Geo Week News

July 2, 2014

More is Less, Or The Dangers of Decreasing Prices

One of the most exciting aspects of this business over the past few years has been the introduction of 3D imaging into new markets that were previously ignored due to the technology being cost prohibitive. I think it’s safe to say that most of us come across something every week where we think, “They really need to be scanning that,” but realize that they are not due to the cost associated with scanning. While this drive to reduce the cost of 3D imaging is great for entering new markets, another side to this mindset was brought to my attention last week.

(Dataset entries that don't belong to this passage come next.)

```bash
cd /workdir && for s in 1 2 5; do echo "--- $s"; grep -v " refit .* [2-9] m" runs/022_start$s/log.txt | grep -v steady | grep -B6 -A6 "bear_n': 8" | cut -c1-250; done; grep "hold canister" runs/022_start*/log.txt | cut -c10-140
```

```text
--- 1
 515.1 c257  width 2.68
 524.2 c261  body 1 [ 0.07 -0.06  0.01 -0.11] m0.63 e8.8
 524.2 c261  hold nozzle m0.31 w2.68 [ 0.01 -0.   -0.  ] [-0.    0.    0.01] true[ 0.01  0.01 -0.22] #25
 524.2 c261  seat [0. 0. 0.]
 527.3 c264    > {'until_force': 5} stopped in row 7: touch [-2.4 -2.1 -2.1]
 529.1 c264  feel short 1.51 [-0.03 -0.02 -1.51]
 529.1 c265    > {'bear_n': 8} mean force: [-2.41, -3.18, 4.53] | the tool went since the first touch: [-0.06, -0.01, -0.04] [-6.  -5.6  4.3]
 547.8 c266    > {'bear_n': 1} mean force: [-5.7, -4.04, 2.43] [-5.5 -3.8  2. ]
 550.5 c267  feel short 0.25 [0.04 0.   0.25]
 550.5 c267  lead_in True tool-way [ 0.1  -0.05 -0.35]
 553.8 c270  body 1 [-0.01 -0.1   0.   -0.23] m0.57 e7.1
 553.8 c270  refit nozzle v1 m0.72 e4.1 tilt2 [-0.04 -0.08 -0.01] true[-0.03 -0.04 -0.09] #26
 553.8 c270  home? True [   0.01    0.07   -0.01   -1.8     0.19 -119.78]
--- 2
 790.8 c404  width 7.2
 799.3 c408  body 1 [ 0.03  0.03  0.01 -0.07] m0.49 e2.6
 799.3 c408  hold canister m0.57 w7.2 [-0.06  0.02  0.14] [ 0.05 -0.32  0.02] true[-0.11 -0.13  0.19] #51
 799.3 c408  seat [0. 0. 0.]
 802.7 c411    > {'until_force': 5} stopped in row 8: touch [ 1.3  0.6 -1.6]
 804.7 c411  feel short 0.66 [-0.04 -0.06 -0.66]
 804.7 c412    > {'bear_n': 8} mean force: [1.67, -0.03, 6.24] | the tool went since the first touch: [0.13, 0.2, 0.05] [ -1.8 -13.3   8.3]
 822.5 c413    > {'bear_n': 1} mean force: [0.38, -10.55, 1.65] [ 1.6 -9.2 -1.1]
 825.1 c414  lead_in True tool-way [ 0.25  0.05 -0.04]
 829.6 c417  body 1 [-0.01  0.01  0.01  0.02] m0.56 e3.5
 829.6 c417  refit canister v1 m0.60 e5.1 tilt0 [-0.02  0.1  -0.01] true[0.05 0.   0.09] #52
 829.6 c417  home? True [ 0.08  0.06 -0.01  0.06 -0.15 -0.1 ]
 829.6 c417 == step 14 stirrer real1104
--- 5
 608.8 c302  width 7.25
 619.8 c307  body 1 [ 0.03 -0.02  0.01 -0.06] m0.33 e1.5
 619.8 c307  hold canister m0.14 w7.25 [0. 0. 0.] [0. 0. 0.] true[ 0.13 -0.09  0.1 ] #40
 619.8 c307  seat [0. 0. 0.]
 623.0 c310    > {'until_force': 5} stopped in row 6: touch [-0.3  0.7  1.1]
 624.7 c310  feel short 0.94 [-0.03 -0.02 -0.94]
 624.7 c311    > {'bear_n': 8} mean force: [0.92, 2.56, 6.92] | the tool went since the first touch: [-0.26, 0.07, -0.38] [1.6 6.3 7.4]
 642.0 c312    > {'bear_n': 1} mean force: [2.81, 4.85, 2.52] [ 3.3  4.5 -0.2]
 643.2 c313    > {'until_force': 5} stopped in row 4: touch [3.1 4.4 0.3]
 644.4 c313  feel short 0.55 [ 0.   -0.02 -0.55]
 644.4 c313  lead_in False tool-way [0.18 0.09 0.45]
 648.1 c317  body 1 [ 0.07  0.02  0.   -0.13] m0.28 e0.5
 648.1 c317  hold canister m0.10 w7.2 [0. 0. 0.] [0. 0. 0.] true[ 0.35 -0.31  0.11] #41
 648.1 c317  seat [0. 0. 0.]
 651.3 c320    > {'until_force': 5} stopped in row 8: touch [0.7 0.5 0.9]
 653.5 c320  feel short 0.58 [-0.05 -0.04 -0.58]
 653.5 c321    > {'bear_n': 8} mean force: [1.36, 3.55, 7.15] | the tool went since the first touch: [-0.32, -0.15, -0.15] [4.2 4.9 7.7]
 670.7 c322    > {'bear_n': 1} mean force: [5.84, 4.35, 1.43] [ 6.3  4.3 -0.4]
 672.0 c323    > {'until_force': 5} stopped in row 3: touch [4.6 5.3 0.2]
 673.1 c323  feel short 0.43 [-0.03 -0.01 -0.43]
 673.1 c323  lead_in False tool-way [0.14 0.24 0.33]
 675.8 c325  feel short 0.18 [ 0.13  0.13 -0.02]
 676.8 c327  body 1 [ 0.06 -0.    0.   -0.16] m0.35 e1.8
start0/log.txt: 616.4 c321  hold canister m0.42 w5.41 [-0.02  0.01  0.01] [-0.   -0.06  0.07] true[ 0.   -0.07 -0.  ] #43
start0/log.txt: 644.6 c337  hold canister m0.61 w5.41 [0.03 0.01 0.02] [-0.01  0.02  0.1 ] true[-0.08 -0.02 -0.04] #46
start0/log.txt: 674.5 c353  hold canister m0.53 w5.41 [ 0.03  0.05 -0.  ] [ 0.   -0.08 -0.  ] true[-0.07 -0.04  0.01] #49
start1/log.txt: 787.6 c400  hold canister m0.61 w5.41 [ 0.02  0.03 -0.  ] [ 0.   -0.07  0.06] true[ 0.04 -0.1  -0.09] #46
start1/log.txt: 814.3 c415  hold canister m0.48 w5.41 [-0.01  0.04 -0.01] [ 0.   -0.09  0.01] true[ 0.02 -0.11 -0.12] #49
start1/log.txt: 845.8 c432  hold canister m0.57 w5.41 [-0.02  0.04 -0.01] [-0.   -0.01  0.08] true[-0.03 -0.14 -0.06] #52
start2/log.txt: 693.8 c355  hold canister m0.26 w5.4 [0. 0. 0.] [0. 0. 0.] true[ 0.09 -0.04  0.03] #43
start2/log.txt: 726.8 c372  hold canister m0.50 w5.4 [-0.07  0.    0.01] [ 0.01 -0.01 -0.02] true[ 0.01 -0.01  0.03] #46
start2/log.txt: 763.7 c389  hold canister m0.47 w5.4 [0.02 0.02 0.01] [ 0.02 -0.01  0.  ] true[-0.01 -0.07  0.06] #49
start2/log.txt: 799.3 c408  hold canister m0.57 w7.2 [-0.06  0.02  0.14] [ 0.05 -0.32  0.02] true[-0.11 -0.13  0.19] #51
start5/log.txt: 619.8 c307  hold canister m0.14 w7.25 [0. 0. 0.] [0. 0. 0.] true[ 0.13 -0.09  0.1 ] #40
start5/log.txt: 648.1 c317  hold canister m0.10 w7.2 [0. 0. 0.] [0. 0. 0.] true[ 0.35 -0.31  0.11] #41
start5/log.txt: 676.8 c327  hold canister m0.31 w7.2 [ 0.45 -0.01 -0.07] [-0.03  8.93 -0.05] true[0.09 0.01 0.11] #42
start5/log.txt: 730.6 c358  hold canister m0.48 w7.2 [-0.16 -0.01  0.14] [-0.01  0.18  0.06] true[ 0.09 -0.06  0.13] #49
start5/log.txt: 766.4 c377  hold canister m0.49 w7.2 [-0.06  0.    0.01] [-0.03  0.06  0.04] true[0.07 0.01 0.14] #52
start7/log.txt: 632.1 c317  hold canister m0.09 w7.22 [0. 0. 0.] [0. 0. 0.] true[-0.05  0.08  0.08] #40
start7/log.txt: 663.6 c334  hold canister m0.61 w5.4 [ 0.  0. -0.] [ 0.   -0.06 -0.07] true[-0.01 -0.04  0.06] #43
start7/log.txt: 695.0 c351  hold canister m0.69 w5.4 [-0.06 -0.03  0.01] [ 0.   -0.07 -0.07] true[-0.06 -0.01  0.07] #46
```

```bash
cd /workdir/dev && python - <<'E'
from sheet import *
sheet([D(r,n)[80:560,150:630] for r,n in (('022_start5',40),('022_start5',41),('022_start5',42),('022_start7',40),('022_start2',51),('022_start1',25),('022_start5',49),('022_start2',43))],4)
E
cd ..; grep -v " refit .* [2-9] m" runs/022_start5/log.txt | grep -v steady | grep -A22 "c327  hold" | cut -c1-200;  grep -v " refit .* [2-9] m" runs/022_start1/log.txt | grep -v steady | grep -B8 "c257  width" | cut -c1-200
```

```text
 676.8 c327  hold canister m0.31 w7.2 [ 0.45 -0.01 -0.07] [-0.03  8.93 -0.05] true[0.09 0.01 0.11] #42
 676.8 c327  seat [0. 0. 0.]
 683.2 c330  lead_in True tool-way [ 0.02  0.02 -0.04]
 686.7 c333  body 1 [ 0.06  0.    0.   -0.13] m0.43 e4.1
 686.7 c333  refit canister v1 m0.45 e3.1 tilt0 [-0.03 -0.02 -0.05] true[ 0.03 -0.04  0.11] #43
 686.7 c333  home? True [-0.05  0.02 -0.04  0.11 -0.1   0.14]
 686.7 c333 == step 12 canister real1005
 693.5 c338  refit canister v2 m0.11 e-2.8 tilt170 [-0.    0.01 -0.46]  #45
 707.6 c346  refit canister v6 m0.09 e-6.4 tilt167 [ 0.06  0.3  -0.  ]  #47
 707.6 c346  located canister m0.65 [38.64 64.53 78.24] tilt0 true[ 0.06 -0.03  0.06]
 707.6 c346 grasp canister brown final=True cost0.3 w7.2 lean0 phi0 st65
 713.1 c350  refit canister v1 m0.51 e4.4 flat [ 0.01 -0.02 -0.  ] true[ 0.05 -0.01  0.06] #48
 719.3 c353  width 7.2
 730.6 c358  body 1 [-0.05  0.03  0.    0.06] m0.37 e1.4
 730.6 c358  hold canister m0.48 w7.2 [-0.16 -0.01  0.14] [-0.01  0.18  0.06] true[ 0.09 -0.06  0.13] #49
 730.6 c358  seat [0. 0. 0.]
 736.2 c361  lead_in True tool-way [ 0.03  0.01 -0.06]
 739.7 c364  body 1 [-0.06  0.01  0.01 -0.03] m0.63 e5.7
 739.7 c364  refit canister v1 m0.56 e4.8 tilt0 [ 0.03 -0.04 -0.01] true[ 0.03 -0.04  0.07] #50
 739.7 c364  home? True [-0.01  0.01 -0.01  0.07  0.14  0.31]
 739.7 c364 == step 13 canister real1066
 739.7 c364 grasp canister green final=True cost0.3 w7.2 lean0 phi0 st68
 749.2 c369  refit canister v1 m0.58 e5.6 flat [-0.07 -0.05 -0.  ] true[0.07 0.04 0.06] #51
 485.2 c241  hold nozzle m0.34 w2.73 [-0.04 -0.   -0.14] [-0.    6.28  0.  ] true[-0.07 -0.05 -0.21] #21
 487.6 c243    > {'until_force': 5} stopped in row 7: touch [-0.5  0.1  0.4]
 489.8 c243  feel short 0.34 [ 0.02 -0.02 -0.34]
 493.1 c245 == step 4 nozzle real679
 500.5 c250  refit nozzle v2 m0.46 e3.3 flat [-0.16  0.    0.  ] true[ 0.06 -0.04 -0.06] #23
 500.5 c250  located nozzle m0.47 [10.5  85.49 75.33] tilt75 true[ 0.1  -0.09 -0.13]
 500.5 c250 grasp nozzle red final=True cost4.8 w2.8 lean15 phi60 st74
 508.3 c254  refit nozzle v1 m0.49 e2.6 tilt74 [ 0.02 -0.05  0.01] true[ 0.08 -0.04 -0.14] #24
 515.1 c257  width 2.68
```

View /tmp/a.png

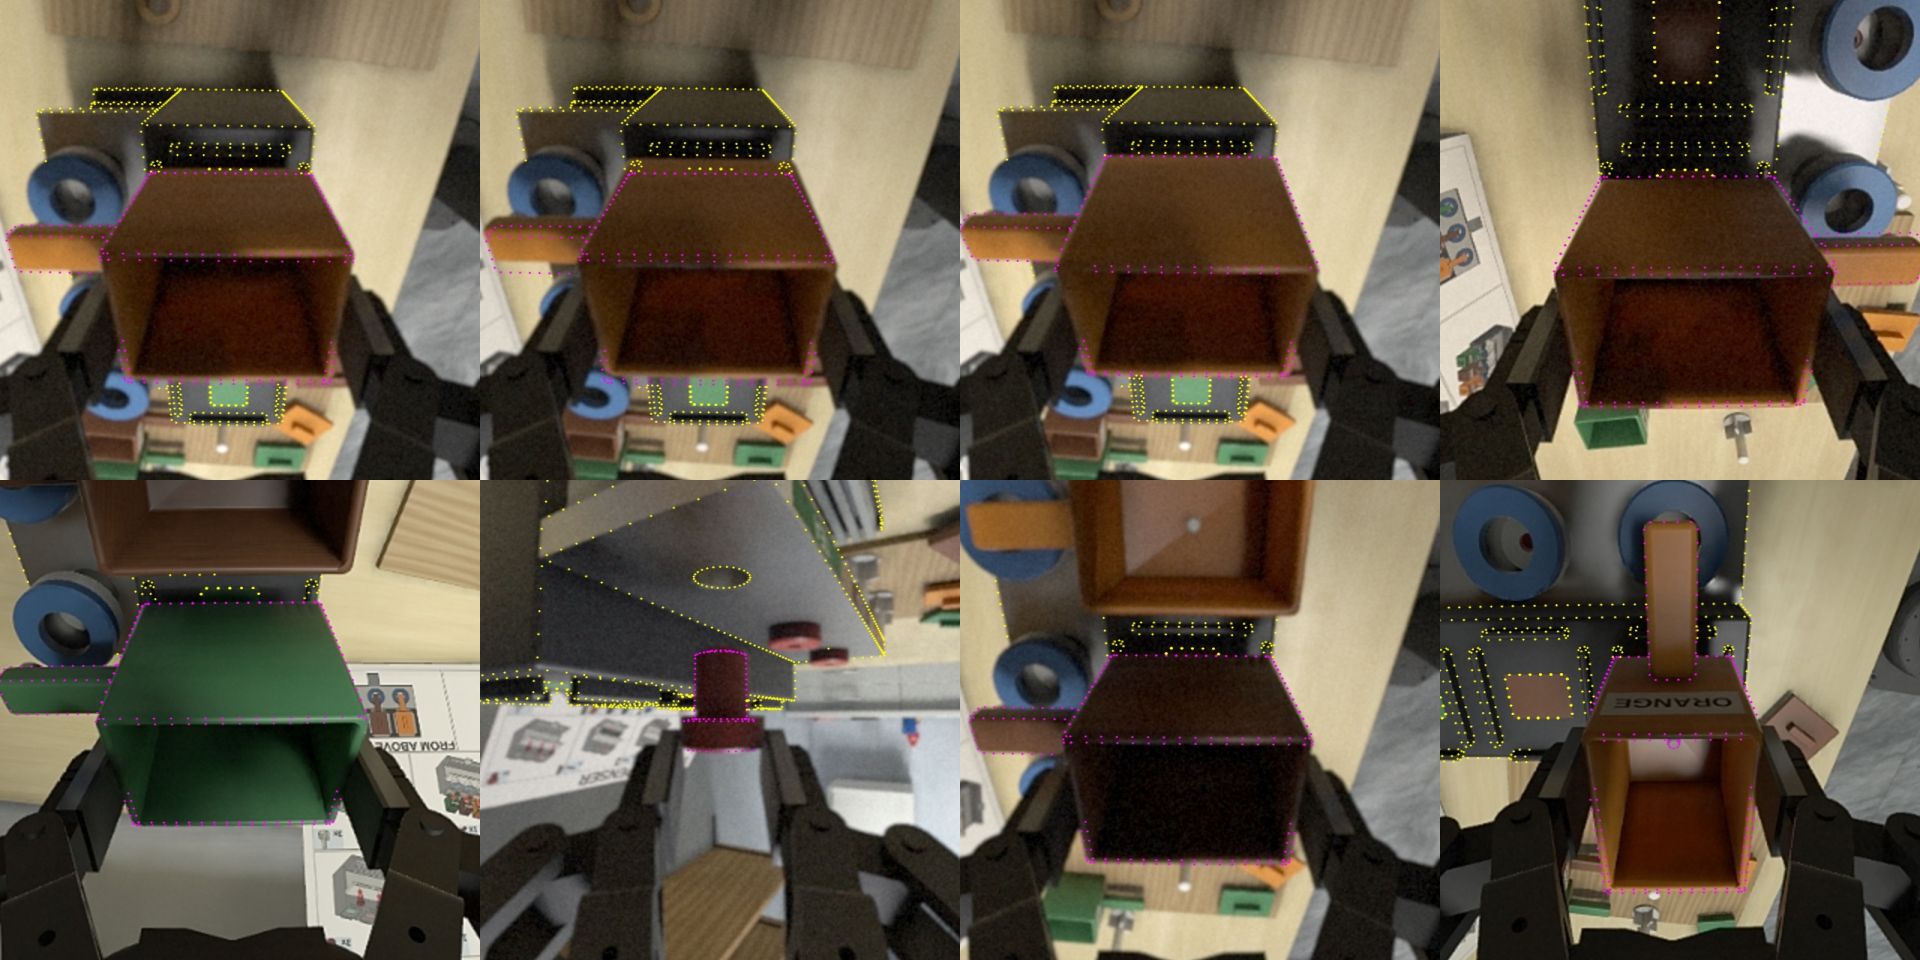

Ever since SmartGeoMetrics acquired the 3D-imaging division of my family company some three years ago, my father has maintained the non-3D imaging side of the business. A couple of weeks ago, he and Tom Greaves had a chance to catch up and he got a look at the DotProduct DPI-7. Having been out of the line of fire for the past 3 years he was rather impressed by the point density and taken aback by the amount of data it produced. After a few years of not keeping up with the data stream produced by the latest scanners, he found that his workstations were a bit behind. Discussing the DPI-7 with him brought into focus a couple of facts that I think we tend to minimize when it comes to introducing 3D imaging to new markets.

  • Be prepared for downstream problems. Just because you have a cost-effective solution for data capture that is within the budget of a client in a new market does not mean that all will work well. If they are not accustomed to 3D data, odds are that they will have issues with workstations that do not have video cards that support the software, or have too little RAM, and will very soon be out of hard drive space. Data transferring will be an issue, as will learning to set expectations for data processing when data capture looks so easy.
  • Unlearning takes as long as learning. We often think of ourselves as solving problems (and rightfully so!), but from the point of view of those being asked to change and learn a new methodology, we are simply replacing one set of problems with another. Don’t just consider how long it takes to learn a new way. Set aside time to unlearn the old and transfer superseded patterns.
  • Be careful what you wish for. In general, when the tools of a trade cost less, those plying that trade charge less as well. This is an interesting issue when you take a long look at our industry. I’m now collecting more than 1000 times more data per day than when I first started scanning. I’m expected to manage datasets that can run 1Gb or more per hour, and I’m charging less per day than ever before.

I’m still very excited about these new markets and all of the ways that we’ll see 3D imaging used in the future. But it can be a bit sobering to think of exactly what that means for those of us that have been in the industry for years. I often talk about land surveyors as an example of how not to approach modernization. As a land surveyor, I feel like I have the responsibility to do so. Getting less while obligating ourselves to provide more has been our bane. We pay more and more for equipment that is faster and better, all while charging less and less. That’s a hard way to make a living. I hope those of us in the 3D-imaging world find a better way to move forward.